Ах, какой у нас праздник! Мы облизываем грязные, сладкие от повидла пальцы, запиваем все это газировкой из автомата три копейки с сиропом, щекотно в носу и в горле, и мы счастливы!
Нам по четырнадцать, и мы снова сидим во дворе. Правда, теперь уже не в песочнице там нам неловко, там малышня. Сидим мы на лавочке. Нашей любимой лавочке на «заднем» дворе. И снова мечтаем. Нам уже нравятся мальчики, мы влюблены. Ты в Алешу Фролова, жуткая судьба, да? Такая ранняя и нелепая смерть. Я в Гришку Рабиновича. А Ганка, поросенок, молчит! Но мы пытаем ее, укоряем, стыдим, что подруги так себя не ведут, что это нечестно. А она мотает красивой рыжей башкой:
Да отстаньте вы, дуры! На фиг мне эти ваши любови? На фиг эти идиоты? Нет, вы вглядитесь! Вот твой Фролов, говорит она тебе с возмущением, и что в нем хорошего? Коротышка и тупица! Ах, синие глазки, ах, мускулатура! Баран. Сонька! Ты не видишь, что он тупой? Дура ты, Сонька!

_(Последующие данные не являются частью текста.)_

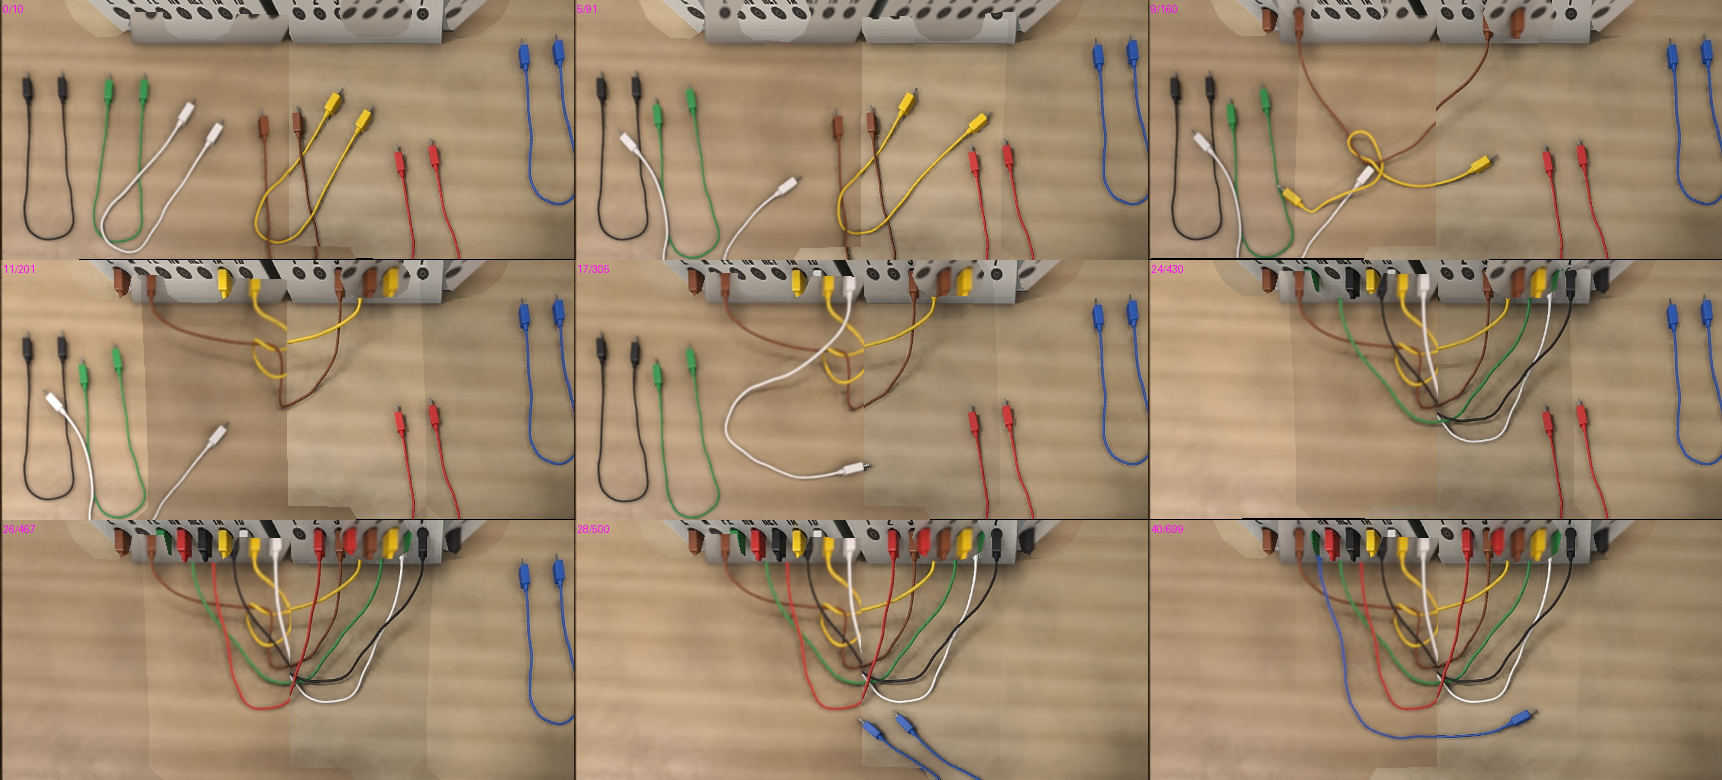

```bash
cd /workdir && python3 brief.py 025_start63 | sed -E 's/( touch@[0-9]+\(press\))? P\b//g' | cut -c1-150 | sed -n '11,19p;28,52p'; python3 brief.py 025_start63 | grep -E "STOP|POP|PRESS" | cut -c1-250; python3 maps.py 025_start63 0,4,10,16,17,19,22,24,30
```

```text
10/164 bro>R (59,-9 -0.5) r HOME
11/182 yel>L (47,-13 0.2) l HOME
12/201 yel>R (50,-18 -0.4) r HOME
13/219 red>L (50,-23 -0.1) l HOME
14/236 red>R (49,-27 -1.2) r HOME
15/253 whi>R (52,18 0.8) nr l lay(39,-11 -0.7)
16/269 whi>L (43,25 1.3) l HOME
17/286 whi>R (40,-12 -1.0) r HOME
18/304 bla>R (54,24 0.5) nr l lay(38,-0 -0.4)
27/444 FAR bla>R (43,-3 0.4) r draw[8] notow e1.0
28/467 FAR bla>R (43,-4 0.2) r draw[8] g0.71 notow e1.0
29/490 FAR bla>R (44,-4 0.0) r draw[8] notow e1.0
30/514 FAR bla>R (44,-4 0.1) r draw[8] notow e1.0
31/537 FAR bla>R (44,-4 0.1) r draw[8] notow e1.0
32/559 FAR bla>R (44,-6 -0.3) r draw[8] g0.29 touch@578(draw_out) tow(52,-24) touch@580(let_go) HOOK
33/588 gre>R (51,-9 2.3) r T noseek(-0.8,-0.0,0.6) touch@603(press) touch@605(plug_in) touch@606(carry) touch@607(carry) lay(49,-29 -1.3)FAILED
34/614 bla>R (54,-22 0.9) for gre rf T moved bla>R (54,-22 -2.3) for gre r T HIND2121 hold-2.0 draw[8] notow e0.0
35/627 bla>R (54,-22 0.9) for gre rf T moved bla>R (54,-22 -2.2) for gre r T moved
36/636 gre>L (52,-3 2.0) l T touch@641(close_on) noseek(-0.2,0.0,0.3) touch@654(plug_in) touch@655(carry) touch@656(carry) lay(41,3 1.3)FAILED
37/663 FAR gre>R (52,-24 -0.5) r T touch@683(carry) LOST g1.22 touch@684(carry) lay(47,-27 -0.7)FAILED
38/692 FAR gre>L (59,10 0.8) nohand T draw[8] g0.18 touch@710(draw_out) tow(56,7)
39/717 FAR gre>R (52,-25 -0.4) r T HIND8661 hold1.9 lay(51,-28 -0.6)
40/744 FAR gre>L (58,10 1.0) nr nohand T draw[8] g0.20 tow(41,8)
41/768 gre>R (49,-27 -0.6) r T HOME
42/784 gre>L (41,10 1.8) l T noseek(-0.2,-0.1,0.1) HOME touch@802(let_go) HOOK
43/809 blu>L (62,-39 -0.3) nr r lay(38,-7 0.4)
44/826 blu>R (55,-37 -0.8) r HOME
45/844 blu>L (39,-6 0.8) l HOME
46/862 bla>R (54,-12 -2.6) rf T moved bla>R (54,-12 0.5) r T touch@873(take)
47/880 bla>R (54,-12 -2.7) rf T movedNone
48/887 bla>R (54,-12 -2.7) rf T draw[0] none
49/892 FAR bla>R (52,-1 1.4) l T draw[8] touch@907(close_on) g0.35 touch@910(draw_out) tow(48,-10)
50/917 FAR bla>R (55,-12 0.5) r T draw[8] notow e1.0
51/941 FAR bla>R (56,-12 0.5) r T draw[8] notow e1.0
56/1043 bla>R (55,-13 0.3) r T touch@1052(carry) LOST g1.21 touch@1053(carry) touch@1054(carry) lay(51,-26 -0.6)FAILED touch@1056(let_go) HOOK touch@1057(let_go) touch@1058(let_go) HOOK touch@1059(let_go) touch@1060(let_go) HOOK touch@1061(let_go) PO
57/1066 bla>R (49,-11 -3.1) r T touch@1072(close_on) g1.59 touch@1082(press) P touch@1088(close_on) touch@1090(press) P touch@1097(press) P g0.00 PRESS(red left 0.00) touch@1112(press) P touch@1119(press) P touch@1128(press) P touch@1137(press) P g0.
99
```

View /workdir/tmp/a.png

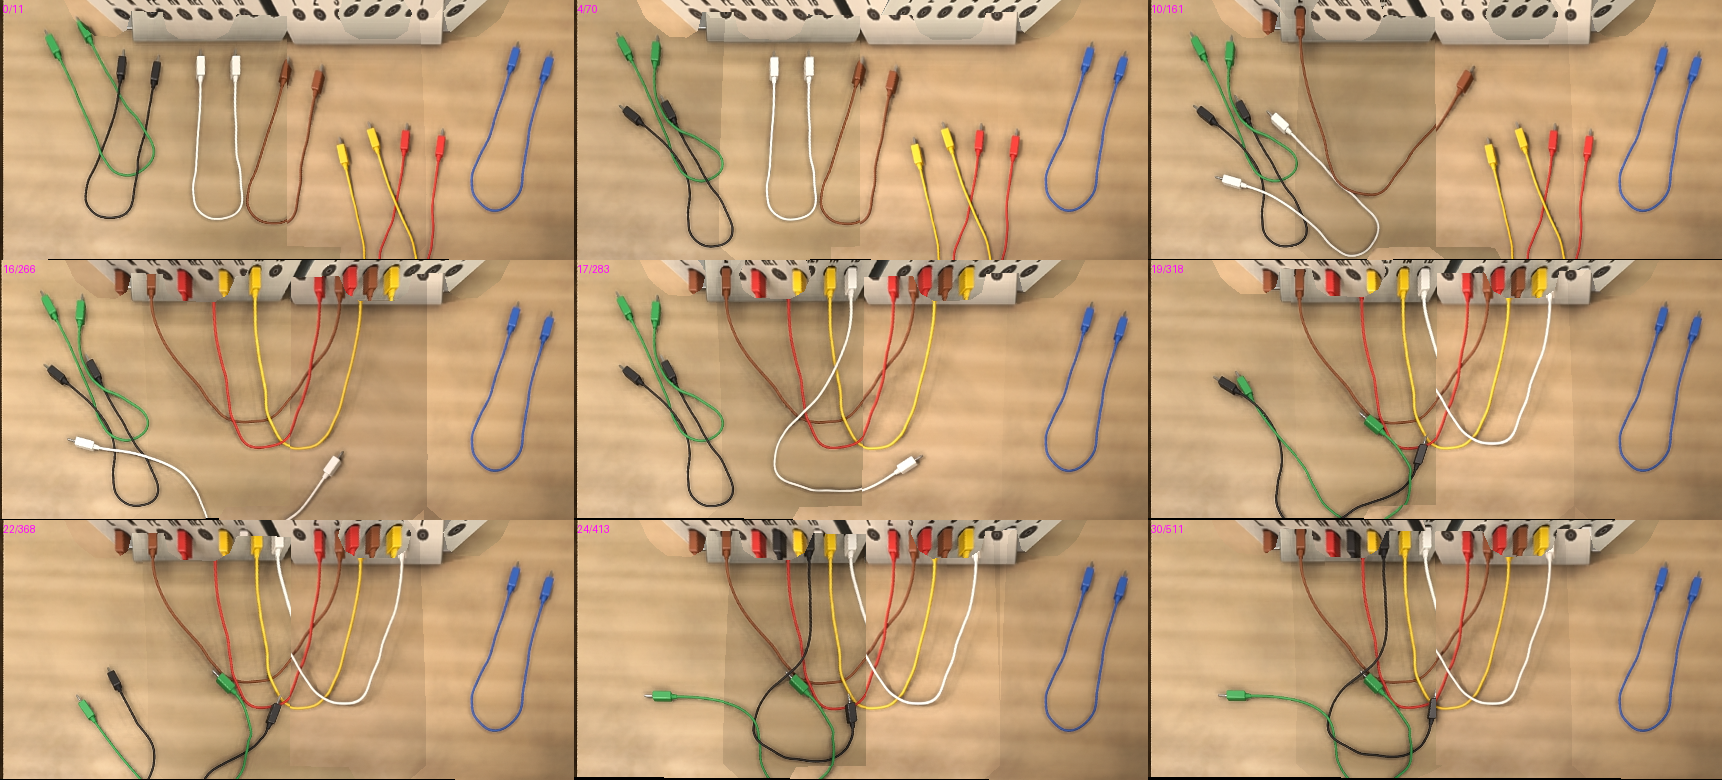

Ты обижаешься я бы тоже обиделась. Потому что Лешка Фролов вполне себе ничего мачо такой, как бы сказали сейчас.
Потом она берется за меня и бедного Гришку:
Ну а твой Рабинович! Нет, он умный, конечно. А уж по сравнению с Фроловым, и осуждающий взгляд на тебя, так просто Спиноза! Но тощий такой, носатый, неловкий и несовременный. Вот как ты с ним пойдешь в ресторан? Он же одет как чучело!